Mulheres que inspiram
Uma grande inspiração para Susanne é sua mãe, que criou com esmero quatro filhos.
“Ela não teve uma vida fácil, pois renunciou de sua carreira para cuidar dos filhos e permitir trilhar caminhos por onde ela nunca foi. Sua maior preocupação foi que todos os filhos amassem a Deus e seguissem Seus caminhos. Também admiro as minhas avós. Minha avó paterna teve 12 filhos. Já minha avó materna possuía um gosto peculiar por dirigir (veículos, motos), além da aquisição dos gadgets tecnológicos da época (a primeira TV com controle remoto e o primeiro aparelho de fax eu vi com ela, por exemplo)”, lembra.
Além da família, Susanne se inspira em mulheres batalhadoras que não desistiram nunca. Como exemplo, cita Corie Ten Boon, que foi aprisionada na Segunda Guerra Mundial junto com sua família por esconder judeus em casa. Nos campos de concentração, perdeu grande parte dos parentes. Mesmo assim, não perdeu sua esperança e fé e usou isso para motivar outras mulheres a seguirem adiante. Tornou-se depois uma famosa palestrante, sendo seu maior momento quando perdoou o seu algoz.

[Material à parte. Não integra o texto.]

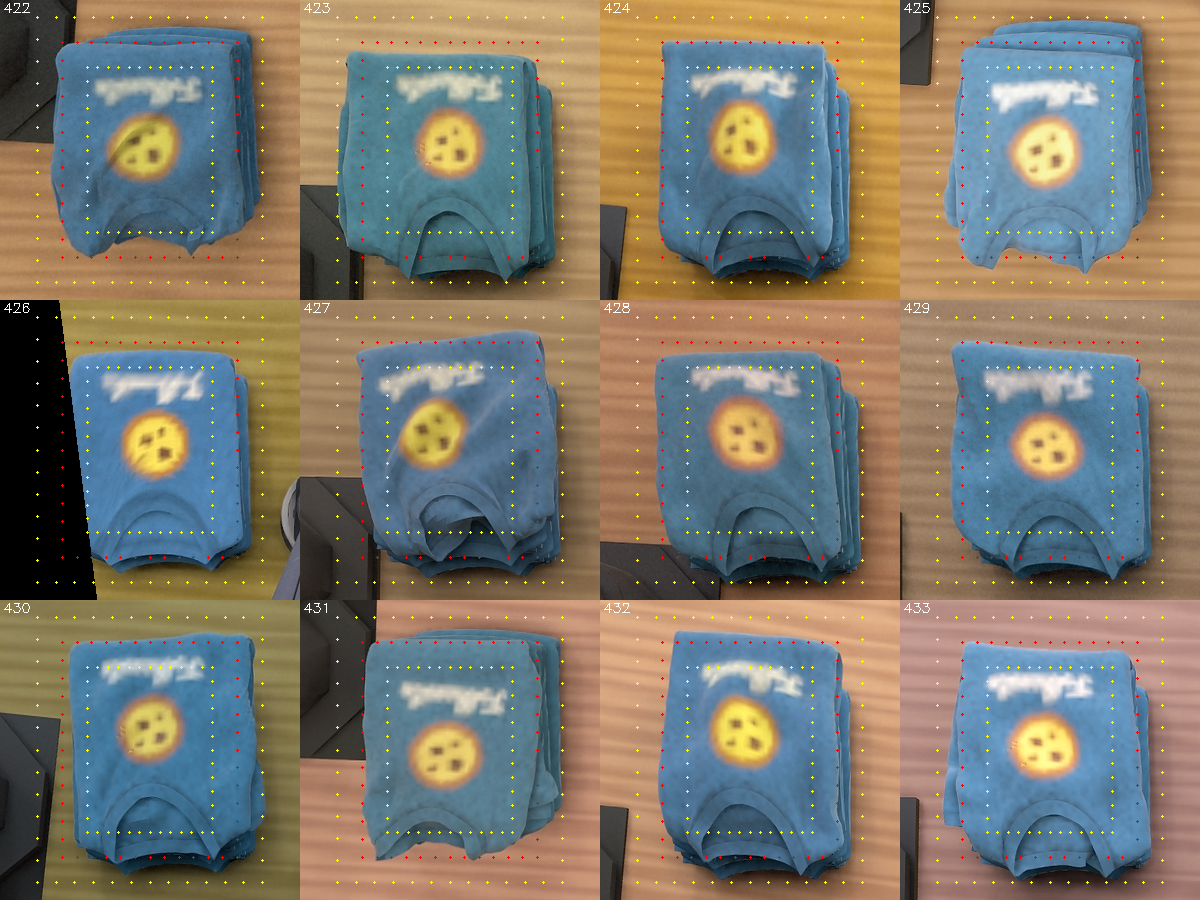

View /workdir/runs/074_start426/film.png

Também admira a história de Erin Brockovich, pelo seu exemplo de força e determinação. Por fim, menciona como fonte de inspiração a chanceler da Alemanha, Angela Merkel, “uma líder exemplar, que sem nenhum alarde ou grandes ostentações, cumpre seu papel com dedicação”.
Vulnerabilidade
Quanto à situação de vulnerabilidade da mulher, a advogada mostra-se preocupada, sobretudo com as meninas que engravidam ainda adolescentes, as mães que precisam educar seus filhos sozinhas e as mulheres vítimas de abuso.
“Tenho a impressão que vivemos um aspecto bastante cultural, um círculo vicioso que vem se repetindo. Penso que o melhor caminho seja a educação, na qualificação e na busca de melhores oportunidades profissionais. Penso também que o Estado deve olhar com carinho para essas mães e fornecer auxílio, até financeiro, visando reduzir a vulnerabilidade”, afirma.
Mensagem para as mulheres
Para concluir, Susanne deixa uma mensagem para as mulheres:
“Toda mulher importa! Toda mulher é especial! Temos uma grande função em buscar uma sociedade melhor e mais inclusiva. Não vejo que nossa meta seja concorrer com o mundo masculino, mas de trabalharmos em cooperação por um mundo melhor. Que não deixemos nunca de sorrir, mesmo quando o futuro não é promissor. Que não desanimemos de lutar por quem e aquilo que amamos. Que saibamos também renunciar para cuidar de outros. Que saibamos perdoar, quando preciso. Que não sejamos reféns de traumas e pessoas abusivas. Que sejamos sábias em aceitar o que não podemos mudar e mudar o que efetivamente está ao nosso alcance. Que nunca deixemos um coração para o próximo e suas necessidades. Que tenhamos paciência e perseverança em construir, sem alarde, um mundo melhor, pelo menos aos que nos cercam”.